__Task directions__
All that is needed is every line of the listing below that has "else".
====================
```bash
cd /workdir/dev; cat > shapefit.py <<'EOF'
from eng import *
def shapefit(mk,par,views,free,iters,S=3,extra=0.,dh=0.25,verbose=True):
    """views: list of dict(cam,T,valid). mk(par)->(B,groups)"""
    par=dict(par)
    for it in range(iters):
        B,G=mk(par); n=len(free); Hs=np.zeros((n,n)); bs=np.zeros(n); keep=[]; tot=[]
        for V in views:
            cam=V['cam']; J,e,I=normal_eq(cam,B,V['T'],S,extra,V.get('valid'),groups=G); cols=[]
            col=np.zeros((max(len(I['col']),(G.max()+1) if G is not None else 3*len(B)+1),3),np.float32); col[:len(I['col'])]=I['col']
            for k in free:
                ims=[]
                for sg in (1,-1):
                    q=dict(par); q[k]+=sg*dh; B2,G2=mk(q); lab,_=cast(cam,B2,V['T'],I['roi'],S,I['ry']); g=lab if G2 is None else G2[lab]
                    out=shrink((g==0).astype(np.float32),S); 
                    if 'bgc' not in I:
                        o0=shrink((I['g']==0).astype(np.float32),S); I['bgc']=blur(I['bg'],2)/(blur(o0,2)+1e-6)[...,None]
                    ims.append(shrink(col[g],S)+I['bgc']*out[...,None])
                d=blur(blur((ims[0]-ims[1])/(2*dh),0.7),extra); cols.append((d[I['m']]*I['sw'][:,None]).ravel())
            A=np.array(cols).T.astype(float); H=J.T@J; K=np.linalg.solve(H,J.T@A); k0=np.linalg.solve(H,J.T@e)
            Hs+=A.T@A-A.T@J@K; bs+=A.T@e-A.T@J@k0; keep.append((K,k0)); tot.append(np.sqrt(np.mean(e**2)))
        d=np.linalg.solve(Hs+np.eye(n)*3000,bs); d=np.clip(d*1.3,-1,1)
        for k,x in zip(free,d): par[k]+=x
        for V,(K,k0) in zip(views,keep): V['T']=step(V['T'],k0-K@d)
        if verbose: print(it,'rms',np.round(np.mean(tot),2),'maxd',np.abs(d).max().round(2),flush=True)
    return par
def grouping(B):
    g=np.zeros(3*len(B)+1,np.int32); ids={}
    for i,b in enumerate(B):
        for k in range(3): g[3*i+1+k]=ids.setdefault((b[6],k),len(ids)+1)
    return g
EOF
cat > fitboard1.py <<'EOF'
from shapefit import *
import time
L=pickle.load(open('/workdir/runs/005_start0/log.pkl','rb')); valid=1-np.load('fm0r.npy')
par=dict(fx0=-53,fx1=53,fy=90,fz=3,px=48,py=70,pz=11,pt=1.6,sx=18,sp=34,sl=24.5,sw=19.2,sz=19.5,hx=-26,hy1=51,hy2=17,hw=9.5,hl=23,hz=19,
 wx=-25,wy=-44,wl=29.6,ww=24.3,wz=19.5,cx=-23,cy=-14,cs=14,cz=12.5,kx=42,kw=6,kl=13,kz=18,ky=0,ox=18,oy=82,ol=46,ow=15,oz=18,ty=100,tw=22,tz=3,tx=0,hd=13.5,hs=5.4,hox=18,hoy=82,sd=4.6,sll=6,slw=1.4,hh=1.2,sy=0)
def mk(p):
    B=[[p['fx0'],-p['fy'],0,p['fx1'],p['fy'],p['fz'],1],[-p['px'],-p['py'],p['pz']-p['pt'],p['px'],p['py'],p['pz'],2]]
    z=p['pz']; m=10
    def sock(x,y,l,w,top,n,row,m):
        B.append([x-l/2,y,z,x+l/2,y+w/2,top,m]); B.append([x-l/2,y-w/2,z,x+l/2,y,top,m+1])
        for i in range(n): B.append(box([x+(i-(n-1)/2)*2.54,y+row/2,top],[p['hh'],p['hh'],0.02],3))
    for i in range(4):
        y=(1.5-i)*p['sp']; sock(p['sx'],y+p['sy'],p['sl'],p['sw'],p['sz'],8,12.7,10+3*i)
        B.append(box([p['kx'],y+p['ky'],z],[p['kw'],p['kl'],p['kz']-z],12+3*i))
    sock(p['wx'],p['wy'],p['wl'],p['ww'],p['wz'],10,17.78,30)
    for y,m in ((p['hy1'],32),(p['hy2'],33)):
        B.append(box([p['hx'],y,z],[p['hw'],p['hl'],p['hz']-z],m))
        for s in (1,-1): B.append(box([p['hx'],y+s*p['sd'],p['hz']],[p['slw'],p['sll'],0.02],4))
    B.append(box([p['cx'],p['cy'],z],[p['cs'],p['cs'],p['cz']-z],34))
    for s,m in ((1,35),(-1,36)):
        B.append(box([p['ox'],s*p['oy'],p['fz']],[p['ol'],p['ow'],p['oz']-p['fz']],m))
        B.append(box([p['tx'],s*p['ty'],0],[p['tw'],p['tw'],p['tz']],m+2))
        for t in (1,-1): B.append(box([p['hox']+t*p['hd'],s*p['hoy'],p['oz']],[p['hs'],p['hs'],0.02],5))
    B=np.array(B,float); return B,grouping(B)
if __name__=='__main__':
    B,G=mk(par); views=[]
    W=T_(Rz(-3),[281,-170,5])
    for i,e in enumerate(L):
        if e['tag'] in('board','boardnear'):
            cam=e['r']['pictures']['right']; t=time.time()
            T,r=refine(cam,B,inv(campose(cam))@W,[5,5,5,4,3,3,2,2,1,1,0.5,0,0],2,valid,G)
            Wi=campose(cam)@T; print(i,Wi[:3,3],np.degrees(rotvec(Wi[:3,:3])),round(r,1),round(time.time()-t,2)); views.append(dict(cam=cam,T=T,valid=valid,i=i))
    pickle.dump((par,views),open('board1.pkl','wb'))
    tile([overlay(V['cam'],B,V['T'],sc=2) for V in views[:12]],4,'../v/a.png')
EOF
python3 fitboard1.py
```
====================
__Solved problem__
            col=np.zeros((max(len(I['col']),(G.max()+1) if G is not None else 3*len(B)+1),3),np.float32); col[:len(I['col'])]=I['col']
                    q=dict(par); q[k]+=sg*dh; B2,G2=mk(q); lab,_=cast(cam,B2,V['T'],I['roi'],S,I['ry']); g=lab if G2 is None else G2[lab]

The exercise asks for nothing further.